Penelitian lain adalah turunan autosomal resesif dengan manifestasi tidak lengkap.
Kelainan kromosom ditemukan secara sporadis pada pasien dengan hipospadia.
3. Prematuritas
Peningkatan insiden hipospadia ditemukan di antara bayi yang lahir dari ibu
dengan terapi estrogen selama kehamilan. Prematuritas juga lebih sering dikaitkan
dengan hipospadia.
4. Lingkungan
Biasanya faktor lingkungan yang menjadi penyebab adalah polutan dan zat yang
bersifat teratogenik yang dapat mengakibatkan mutasi.

C. Epidemiologi
Hipospadia terjadi kurang lebih pada 1 dari 250 kelahiran bayi laki-laki di Amerika
Serikat. Pada beberapa negara insidensi hipospadia semakin meningkat. Laporan saat ini,
terdapat peningkatan kejadian hipospadia pada bayi laki-laki yang lahir premature, kecil
untuk usia kehamilan, dan bayi dengan berat badan lahir rendah. Hipospadia lebih sering
terjadi pada kulit hitam daripada kulit putih, dan pada keturunan Yahudi dan Italia.
D. Patofisiologi
Fusi dari garis tengah dari lipatan uretra tidak lengkap terjadi sehingga meatus
uretra terbuka pada sisi ventral dari penis. Ada berbagai derajat kelainan letak meatus ini,
dari yang ringan yaitu sedikit pergeseran pada glans, kemudian disepanjang batang penis,
hingga akhirnya di perineum. Prepusium tidak ada pada sisi ventral dan menyerupai topi
yang menutup sisi dorsal dari glans. Pita jaringan fibrosa yang dikenal sebagai chordee,
pada sisi ventral menyebabkan kurvatura (lengkungan) ventral dari penis.

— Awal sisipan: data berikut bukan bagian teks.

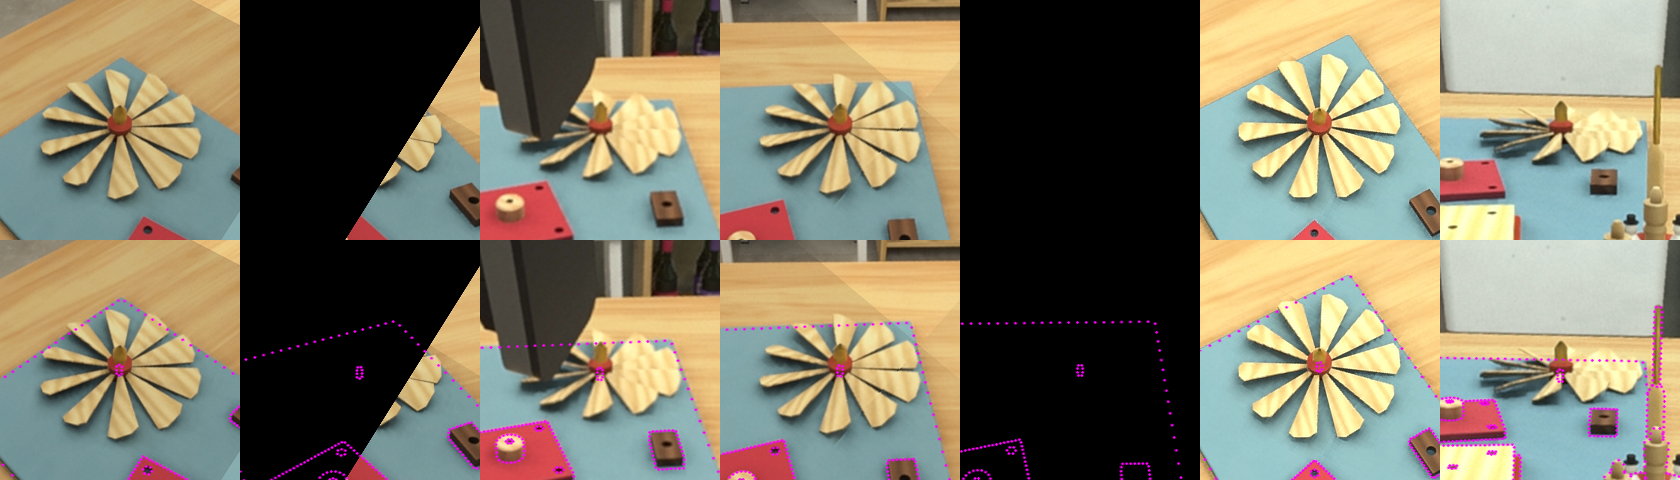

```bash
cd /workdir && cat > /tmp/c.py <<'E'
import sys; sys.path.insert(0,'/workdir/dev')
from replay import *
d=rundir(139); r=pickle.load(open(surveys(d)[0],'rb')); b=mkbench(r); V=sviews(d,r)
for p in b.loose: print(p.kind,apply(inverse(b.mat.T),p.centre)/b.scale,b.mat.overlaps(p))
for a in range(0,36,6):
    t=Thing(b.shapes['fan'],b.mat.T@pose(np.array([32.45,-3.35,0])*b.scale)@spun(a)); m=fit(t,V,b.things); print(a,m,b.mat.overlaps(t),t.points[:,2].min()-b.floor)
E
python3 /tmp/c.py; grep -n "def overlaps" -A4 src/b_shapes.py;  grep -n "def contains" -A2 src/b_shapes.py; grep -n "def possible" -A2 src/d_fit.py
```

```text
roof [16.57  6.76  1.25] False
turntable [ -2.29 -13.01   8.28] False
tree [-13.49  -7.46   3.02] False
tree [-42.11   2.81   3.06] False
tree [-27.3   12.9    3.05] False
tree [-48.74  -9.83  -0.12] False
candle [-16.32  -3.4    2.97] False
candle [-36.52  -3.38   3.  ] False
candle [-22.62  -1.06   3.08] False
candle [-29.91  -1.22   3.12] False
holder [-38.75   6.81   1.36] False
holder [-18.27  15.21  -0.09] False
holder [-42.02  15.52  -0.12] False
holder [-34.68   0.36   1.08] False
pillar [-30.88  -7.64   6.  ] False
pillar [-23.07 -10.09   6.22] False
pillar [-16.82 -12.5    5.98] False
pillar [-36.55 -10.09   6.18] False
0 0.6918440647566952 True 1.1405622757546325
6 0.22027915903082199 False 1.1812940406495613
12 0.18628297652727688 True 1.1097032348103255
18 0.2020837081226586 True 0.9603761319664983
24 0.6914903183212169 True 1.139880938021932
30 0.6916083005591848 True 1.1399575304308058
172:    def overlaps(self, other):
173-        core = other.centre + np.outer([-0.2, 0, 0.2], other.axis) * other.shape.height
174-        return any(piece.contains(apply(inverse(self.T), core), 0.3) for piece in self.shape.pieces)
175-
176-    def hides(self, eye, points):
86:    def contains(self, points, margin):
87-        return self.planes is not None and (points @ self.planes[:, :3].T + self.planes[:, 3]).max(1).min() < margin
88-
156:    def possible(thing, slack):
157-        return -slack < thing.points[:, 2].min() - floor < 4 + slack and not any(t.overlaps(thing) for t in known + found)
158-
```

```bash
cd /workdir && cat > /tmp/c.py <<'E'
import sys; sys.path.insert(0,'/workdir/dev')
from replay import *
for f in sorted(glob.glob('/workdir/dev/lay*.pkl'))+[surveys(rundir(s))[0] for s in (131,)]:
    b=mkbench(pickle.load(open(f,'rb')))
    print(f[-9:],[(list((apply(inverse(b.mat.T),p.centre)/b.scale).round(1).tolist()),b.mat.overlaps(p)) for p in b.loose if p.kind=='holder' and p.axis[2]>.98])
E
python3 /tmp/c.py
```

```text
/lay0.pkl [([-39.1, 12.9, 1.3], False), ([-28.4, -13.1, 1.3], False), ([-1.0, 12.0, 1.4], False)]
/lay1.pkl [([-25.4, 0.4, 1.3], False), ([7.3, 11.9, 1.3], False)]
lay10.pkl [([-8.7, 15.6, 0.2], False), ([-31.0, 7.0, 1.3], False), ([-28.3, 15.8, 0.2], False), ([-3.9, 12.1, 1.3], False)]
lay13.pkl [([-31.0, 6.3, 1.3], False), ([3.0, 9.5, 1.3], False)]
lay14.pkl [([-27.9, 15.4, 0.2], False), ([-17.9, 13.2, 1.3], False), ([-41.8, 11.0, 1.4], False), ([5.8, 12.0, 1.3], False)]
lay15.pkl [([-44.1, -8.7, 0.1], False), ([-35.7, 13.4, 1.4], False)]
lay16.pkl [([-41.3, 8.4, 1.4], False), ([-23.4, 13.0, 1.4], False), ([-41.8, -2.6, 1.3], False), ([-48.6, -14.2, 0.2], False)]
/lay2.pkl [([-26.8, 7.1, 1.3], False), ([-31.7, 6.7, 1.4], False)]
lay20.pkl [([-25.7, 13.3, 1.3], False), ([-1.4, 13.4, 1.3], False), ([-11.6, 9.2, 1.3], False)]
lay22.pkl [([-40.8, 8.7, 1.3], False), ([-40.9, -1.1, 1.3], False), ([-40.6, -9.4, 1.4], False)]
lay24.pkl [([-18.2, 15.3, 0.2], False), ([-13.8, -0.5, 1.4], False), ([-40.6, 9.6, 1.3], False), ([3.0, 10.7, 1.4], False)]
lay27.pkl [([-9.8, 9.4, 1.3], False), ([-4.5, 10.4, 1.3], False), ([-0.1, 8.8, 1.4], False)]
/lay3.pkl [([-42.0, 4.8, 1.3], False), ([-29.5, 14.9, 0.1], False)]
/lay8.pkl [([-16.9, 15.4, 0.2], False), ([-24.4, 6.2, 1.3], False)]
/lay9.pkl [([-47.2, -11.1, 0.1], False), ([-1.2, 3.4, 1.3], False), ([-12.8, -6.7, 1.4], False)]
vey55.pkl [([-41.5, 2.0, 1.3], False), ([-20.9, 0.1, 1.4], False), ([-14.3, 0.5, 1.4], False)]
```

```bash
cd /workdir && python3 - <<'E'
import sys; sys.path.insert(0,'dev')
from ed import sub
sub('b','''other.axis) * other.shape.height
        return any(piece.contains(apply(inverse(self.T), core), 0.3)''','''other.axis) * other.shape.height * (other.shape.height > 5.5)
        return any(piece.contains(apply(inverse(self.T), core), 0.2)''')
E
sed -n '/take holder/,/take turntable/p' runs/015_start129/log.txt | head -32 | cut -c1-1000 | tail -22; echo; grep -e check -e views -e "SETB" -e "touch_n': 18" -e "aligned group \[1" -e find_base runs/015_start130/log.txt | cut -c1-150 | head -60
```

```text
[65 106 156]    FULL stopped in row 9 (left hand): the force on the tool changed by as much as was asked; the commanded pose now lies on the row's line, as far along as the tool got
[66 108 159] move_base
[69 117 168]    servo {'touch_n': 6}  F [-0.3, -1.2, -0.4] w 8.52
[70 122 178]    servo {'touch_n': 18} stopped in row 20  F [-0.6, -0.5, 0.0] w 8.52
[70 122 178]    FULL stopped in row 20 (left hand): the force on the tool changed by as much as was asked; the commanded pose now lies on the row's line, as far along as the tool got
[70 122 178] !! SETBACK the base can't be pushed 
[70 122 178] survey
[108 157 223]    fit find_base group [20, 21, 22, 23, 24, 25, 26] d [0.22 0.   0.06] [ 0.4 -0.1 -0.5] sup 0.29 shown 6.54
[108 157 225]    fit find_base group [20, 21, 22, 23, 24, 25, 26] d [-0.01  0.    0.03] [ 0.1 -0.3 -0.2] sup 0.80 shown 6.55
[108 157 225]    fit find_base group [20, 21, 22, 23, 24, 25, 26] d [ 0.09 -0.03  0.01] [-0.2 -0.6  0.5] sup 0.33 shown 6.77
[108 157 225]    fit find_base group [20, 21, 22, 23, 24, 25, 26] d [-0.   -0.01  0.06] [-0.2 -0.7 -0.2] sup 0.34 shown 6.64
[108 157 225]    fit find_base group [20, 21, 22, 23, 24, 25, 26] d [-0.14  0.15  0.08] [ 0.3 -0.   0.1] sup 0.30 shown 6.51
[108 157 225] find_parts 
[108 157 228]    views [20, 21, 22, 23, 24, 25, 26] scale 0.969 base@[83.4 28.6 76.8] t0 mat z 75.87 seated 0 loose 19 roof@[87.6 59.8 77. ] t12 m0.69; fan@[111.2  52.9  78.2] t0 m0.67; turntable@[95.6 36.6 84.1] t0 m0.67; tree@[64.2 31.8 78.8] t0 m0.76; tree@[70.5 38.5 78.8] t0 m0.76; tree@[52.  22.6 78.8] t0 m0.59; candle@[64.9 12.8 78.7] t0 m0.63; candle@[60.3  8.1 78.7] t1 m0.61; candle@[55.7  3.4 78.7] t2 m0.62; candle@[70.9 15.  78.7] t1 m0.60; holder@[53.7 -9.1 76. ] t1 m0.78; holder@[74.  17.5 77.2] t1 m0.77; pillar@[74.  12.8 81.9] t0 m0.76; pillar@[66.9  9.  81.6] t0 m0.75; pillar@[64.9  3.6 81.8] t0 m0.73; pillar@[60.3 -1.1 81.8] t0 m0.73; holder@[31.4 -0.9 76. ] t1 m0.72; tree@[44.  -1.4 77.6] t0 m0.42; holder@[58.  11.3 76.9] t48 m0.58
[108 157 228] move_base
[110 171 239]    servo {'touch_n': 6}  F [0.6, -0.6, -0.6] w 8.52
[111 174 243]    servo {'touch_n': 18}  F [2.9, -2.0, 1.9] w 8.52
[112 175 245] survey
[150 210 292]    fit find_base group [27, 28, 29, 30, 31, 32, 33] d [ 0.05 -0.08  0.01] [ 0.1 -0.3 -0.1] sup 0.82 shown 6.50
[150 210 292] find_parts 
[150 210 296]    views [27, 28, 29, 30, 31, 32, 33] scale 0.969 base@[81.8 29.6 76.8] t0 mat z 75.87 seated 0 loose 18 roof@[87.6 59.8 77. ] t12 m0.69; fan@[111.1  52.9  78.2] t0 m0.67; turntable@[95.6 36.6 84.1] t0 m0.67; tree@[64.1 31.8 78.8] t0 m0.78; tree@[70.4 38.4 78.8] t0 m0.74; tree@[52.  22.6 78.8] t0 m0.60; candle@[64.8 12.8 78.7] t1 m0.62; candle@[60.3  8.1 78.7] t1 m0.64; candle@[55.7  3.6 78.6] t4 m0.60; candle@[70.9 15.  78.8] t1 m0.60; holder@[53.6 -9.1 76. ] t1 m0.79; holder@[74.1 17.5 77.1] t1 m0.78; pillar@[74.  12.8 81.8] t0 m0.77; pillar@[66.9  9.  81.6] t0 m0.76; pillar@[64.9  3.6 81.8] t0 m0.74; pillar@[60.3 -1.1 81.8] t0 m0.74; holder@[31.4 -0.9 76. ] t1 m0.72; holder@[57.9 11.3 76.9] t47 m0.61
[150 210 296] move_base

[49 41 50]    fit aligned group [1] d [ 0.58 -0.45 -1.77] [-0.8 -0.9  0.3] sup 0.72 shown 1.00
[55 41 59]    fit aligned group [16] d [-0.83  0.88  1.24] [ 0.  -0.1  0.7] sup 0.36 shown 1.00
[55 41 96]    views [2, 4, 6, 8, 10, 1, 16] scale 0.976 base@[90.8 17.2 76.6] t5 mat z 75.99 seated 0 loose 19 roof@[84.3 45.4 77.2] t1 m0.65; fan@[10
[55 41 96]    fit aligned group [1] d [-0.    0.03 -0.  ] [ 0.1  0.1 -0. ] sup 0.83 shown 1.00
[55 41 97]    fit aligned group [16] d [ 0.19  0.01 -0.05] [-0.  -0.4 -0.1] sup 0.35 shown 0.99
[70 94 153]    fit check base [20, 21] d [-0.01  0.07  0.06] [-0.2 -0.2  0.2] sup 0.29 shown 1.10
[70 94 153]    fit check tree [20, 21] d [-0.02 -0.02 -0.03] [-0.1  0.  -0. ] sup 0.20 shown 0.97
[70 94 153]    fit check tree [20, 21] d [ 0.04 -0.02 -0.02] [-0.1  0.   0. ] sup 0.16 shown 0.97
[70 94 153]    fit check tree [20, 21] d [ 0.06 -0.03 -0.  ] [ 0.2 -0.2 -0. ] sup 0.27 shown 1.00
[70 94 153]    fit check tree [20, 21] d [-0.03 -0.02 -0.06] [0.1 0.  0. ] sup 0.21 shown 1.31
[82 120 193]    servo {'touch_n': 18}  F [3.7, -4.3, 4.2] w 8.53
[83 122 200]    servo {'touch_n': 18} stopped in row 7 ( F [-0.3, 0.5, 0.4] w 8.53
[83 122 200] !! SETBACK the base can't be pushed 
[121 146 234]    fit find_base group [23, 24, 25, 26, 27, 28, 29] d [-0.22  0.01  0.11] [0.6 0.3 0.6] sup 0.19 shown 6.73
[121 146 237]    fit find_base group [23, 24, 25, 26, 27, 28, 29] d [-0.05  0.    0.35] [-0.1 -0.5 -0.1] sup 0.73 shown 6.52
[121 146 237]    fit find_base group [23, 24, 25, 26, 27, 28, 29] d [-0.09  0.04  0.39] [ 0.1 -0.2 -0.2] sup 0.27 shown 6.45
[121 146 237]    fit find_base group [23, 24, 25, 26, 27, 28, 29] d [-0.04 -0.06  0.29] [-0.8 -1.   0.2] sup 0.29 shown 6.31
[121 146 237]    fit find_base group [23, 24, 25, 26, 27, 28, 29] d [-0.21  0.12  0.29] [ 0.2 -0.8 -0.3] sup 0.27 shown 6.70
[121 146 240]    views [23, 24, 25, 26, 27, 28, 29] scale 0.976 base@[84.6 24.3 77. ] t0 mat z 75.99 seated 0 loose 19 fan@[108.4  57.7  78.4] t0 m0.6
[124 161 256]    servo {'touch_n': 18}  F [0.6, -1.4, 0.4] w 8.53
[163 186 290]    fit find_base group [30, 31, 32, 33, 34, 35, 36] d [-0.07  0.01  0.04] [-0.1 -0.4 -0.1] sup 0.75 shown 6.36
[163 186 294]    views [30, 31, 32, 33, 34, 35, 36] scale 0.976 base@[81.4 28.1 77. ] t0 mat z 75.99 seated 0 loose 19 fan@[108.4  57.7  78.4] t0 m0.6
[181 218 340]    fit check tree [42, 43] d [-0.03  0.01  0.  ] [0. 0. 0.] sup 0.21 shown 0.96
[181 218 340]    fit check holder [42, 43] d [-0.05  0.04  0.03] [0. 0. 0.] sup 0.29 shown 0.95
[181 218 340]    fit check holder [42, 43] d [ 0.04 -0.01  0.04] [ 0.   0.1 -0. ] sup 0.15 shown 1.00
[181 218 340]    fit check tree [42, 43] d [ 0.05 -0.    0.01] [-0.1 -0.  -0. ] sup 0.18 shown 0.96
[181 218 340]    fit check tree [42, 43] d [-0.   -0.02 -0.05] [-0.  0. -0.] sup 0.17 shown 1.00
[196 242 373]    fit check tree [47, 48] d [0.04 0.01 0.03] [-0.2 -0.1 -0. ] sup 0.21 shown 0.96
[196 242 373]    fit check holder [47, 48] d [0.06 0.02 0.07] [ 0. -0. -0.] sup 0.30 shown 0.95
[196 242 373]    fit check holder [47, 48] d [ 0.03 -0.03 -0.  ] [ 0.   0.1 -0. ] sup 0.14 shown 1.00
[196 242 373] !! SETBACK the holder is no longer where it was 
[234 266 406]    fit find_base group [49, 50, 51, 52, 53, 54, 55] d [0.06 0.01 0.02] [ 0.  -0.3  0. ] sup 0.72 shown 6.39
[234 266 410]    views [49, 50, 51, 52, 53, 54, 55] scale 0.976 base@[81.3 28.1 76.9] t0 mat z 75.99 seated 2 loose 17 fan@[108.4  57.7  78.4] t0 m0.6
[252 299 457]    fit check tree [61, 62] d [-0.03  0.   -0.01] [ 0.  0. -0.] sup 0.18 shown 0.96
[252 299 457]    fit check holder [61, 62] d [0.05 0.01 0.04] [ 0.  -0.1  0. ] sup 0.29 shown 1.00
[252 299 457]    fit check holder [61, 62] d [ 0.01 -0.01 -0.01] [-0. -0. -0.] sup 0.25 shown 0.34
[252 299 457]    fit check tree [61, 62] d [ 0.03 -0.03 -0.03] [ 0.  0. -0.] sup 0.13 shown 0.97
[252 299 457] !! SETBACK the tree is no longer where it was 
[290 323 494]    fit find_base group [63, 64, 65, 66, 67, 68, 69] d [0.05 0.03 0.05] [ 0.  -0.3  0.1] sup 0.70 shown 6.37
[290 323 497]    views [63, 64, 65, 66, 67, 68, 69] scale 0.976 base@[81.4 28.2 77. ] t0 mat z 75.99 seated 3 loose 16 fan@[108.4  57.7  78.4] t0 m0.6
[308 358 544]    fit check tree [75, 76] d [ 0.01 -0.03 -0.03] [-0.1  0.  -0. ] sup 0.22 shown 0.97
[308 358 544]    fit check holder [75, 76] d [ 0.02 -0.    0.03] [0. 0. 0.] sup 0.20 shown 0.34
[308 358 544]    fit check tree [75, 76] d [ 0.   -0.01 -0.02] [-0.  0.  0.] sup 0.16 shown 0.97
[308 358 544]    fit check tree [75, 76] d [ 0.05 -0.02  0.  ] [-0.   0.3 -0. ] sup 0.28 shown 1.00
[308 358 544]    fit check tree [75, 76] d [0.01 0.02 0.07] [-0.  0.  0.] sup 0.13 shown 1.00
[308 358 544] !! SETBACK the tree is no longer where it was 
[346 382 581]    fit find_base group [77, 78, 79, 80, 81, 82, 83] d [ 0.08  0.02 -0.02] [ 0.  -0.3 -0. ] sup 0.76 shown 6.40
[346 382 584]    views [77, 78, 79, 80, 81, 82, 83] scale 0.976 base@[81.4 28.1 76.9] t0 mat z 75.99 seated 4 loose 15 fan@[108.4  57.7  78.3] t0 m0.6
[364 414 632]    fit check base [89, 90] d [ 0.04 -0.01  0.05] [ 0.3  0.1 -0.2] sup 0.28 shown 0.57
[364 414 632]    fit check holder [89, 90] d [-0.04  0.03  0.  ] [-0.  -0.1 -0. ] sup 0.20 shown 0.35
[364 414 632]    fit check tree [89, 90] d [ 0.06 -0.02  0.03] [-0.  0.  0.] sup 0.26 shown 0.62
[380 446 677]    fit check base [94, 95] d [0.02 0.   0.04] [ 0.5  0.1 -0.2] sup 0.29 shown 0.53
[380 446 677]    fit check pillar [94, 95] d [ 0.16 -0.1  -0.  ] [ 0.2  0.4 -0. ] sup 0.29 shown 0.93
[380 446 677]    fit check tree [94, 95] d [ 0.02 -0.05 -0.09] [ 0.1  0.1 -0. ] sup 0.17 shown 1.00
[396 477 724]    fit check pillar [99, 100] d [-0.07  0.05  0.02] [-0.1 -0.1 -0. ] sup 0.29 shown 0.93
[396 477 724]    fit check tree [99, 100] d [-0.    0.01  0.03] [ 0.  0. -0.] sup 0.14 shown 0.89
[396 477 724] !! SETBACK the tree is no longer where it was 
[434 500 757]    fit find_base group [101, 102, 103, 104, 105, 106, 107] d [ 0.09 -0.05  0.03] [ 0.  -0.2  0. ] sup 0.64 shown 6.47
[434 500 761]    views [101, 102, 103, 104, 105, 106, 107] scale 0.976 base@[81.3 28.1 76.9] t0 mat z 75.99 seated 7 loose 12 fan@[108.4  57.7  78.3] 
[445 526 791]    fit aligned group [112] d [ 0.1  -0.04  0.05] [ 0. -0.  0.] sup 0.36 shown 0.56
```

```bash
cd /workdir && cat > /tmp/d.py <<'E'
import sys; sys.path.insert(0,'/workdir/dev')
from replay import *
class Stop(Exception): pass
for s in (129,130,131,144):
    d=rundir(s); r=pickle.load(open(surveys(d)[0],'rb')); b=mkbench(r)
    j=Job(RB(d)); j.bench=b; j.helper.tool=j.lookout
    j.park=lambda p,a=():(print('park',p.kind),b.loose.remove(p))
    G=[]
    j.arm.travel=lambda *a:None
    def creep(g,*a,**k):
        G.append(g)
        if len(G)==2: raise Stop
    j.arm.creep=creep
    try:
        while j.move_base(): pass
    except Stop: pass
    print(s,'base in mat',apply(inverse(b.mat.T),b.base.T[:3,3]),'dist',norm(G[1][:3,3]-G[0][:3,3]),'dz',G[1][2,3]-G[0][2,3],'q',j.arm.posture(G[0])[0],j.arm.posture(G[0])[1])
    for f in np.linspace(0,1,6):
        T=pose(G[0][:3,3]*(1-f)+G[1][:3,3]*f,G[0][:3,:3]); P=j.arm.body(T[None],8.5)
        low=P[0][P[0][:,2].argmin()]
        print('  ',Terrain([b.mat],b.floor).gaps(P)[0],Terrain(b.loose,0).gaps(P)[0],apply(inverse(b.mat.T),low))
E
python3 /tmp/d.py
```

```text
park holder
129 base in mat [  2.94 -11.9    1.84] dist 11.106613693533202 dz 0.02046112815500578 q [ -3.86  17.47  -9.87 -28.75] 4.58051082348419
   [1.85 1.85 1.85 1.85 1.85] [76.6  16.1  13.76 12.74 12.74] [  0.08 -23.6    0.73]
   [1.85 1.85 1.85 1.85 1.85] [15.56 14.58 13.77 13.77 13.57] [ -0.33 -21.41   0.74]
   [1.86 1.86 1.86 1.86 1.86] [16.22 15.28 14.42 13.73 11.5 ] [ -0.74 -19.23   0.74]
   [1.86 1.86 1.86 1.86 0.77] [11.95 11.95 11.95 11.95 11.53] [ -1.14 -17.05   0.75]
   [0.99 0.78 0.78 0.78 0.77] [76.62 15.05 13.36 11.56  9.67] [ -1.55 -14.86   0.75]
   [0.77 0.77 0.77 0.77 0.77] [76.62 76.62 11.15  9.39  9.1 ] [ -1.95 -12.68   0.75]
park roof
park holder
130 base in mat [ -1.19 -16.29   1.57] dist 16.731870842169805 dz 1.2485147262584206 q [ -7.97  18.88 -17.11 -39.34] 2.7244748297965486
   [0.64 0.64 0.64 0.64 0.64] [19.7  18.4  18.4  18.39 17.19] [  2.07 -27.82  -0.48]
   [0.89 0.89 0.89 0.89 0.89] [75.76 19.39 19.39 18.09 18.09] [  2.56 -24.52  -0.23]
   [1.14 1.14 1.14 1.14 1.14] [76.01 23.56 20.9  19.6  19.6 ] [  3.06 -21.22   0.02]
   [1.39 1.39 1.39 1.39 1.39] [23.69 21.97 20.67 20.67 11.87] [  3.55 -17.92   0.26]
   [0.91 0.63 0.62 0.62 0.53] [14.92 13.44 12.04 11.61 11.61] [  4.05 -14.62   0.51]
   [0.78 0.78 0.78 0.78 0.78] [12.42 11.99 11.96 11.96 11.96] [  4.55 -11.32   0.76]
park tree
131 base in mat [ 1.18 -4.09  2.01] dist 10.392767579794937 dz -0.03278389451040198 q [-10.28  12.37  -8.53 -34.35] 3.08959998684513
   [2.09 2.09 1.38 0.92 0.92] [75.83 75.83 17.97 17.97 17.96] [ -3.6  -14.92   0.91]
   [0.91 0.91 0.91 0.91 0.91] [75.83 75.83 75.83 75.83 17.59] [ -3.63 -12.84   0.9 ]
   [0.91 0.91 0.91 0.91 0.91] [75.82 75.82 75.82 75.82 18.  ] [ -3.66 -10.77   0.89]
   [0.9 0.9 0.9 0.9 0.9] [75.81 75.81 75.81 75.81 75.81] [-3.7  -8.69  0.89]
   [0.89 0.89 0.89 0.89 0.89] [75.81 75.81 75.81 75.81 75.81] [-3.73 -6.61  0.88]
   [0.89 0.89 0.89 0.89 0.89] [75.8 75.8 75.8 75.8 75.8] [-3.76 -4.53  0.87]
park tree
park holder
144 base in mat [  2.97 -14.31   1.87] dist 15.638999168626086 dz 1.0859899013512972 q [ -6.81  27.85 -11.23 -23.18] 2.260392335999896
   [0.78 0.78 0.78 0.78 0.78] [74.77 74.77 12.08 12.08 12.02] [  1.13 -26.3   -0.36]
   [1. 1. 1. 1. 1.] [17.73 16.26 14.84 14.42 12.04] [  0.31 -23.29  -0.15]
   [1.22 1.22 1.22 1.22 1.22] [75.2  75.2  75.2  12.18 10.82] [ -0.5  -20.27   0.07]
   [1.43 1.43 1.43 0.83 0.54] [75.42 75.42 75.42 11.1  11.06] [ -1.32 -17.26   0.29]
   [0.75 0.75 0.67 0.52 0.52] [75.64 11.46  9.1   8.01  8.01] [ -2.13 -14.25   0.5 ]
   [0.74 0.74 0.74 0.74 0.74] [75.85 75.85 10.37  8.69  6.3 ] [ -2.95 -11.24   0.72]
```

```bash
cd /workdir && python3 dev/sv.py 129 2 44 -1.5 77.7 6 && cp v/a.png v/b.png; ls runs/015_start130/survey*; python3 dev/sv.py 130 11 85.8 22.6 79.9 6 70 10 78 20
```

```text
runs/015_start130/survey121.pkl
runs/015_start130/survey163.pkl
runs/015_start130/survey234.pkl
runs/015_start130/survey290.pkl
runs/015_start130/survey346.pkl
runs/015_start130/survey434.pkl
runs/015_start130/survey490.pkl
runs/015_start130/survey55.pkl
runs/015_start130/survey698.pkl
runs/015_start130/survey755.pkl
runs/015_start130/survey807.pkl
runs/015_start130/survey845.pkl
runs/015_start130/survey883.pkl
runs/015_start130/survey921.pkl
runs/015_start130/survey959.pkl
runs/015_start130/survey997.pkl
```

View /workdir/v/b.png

Hipospadia terjadi dari pengembangan tidak lengkap uretra dalam rahim. Penyebab
pasti cacat diperkirakan terkait dengan pengaruh lingkungan dan hormonal genetik (Sugar,
1995). Perpindahan dari meatus uretra biasanya tidak mengganggu kontinensia kemih.
Namun, stenosis pembukaan dapat terjadi, yang akan menimbulkan obstruksi parsial
outflowing urin. Hal ini dapat mengakibatkan ISK atau hidronefrosis (Kumor, 1992).
Selanjutnya, penempatan ventral pembukaan urethral bisa mengganggu kesuburan pada
pria dewasa, jika dibiarkan tidak terkoreksi (Jean Weiler Ashwill, 1997, p. 1)

E. Manifestasi Klinis
1. Glans penis bentuknya lebih datar dan ada lekukan yang dangkal di bagian bawah
penis yang menyerupai meatus uretra eksternus.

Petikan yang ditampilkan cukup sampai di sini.